In an Atwood machine, two masses are connected by a string over a pulley. Let's approach this step-by-step to solve for the following:

Given:

• $m_1 = 12 \, \text{kg}$
• $m_2 = 13 \, \text{kg}$
• Gravitational acceleration $g = 9.8 \, \text{m/s}^2$

(a) Acceleration of the system

The net force acting on the system is due to the difference in the gravitational forces on $m_1$ and $m_2$, as they are connected by a string and move in opposite directions.

The force difference is: $F_{\text{net}} = m_2 g - m_1 g$

The total mass of the system is: $M = m_1 + m_2$

Using Newton's Second Law, the acceleration $a$ is given by: $a = \frac{F_{\text{net}}}{M} = \frac{(m_2 - m_1) g}{m_1 + m_2}$

Substitute the values:

= \frac{9.8}{25} = 0.392 \, \text{m/s}^2$$ ### (b) Tension in the string The tension $$T$$ in the string can be found by analyzing the forces acting on either mass.
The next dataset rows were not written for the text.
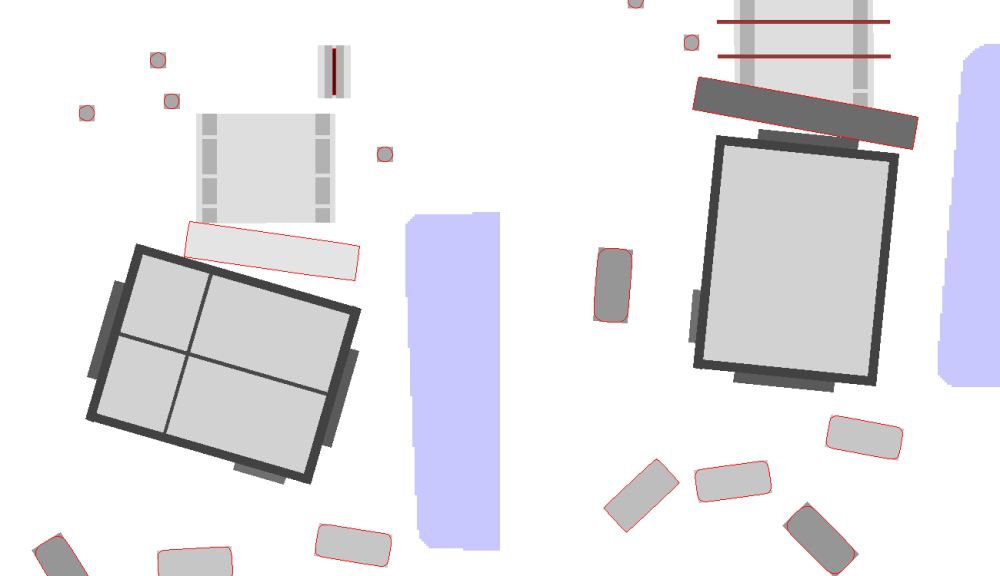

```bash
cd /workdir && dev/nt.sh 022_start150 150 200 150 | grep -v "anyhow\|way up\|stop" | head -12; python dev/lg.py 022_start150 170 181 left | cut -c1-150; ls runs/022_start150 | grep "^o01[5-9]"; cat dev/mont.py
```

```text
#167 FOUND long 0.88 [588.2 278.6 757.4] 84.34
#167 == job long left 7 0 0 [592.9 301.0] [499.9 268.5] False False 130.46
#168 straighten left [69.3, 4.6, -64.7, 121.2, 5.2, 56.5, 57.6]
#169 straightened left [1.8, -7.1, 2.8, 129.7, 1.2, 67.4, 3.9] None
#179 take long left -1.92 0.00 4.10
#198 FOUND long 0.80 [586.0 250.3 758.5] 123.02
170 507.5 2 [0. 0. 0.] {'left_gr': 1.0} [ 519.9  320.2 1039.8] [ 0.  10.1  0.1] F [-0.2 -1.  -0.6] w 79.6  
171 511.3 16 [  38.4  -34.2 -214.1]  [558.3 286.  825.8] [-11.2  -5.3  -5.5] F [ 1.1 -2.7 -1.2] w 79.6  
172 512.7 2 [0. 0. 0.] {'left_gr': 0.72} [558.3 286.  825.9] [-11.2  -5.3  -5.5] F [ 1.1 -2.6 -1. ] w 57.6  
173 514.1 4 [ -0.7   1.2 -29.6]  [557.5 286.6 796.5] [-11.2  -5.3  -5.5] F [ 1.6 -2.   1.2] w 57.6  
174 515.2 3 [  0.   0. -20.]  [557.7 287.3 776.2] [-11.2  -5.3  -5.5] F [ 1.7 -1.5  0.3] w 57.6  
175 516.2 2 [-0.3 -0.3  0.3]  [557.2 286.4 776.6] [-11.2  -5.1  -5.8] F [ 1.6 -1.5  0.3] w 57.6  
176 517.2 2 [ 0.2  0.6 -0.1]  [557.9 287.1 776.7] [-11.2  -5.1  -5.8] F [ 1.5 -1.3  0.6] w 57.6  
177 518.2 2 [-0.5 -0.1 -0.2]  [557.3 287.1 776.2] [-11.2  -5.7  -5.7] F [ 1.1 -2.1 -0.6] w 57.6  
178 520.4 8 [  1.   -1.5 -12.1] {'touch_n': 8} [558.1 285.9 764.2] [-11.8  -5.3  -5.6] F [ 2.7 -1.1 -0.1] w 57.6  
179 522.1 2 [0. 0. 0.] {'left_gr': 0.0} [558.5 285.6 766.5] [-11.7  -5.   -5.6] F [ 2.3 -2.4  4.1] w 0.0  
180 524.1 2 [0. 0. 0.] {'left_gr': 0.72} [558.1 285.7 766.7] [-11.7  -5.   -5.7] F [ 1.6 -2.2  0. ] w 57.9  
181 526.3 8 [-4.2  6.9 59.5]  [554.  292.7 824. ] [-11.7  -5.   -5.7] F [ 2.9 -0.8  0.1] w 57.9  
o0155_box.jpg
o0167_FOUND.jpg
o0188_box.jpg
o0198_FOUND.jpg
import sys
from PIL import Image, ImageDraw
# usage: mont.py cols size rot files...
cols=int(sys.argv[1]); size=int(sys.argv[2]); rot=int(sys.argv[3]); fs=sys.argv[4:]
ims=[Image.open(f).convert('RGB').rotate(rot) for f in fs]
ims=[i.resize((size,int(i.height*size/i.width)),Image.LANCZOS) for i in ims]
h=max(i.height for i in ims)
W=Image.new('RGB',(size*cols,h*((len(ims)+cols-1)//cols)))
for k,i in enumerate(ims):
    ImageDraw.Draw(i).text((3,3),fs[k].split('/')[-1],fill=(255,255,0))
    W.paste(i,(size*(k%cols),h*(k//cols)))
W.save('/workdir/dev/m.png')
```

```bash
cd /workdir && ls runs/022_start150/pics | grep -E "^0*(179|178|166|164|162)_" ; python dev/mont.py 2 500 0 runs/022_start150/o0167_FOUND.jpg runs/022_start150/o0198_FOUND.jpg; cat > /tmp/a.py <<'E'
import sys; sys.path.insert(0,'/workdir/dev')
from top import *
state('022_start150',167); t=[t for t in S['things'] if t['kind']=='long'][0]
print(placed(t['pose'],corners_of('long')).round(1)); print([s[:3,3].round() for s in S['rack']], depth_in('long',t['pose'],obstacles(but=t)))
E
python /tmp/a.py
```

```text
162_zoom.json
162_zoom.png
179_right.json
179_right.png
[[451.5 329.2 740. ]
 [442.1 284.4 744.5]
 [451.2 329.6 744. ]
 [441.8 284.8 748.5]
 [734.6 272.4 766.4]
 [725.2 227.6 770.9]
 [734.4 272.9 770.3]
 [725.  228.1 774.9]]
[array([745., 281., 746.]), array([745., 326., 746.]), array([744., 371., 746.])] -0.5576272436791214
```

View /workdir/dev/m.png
Let’s consider mass $$m_1$$ (similar calculations can be done for $$m_2$$): For $$m_1$$, the forces are: - The gravitational force: $$m_1 g$$ - The tension force $$T$$ acting upwards - The net force on $$m_1$$ is $$m_1 a$$ Using Newton's Second Law for $$m_1$$: $$T - m_1 g = -m_1 a$$ $$T = m_1 g - m_1 a$$ Substitute the values: $$T = 12 \cdot 9.8 - 12 \cdot 0.392 = 117.6 - 4.704 = 112.896 \, \text{N}$$ ### (c) Speed of either mass after moving a distance of 2.4 m The speed $$v$$ can be found using the kinematic equation, since the system starts from rest: $$v^2 = u^2 + 2 a s$$ where: - $$u = 0$$ (initial velocity), - $$a = 0.392 \, \text{m/s}^2$$ (acceleration), - $$s = 2.4 \, \text{m}$$ (distance). Thus: $$v^2 = 0 + 2 \cdot 0.392 \cdot 2.4$$ $$v^2 = 1.8816$$ $$v = \sqrt{1.8816} \approx 1.37 \, \text{m/s}$$ ### Summary of results: - (a) The acceleration of the system is $$0.392 \, \text{m/s}^2$$. - (b) The tension in the string is $$112.9 \, \text{N}$$. - (c) The speed of either mass after moving 2.4 m is $$1.37 \, \text{m/s}$$. Would you like more detailed explanations for any step? ### 5 Related Questions: 1. How would the results change if both masses were equal in the Atwood machine? 2. What effect would a non-negligible pulley mass have on the system’s dynamics? 3. How do you calculate the tension if there’s friction in the pulley system? 4. Can the Atwood machine setup be used to measure gravitational acceleration $$g$$? 5. How does the acceleration compare if the pulley is no longer frictionless? ### Tip: Always check whether the pulley is ideal (frictionless and massless) in Atwood machine problems; otherwise, it complicates the tension and acceleration calculations.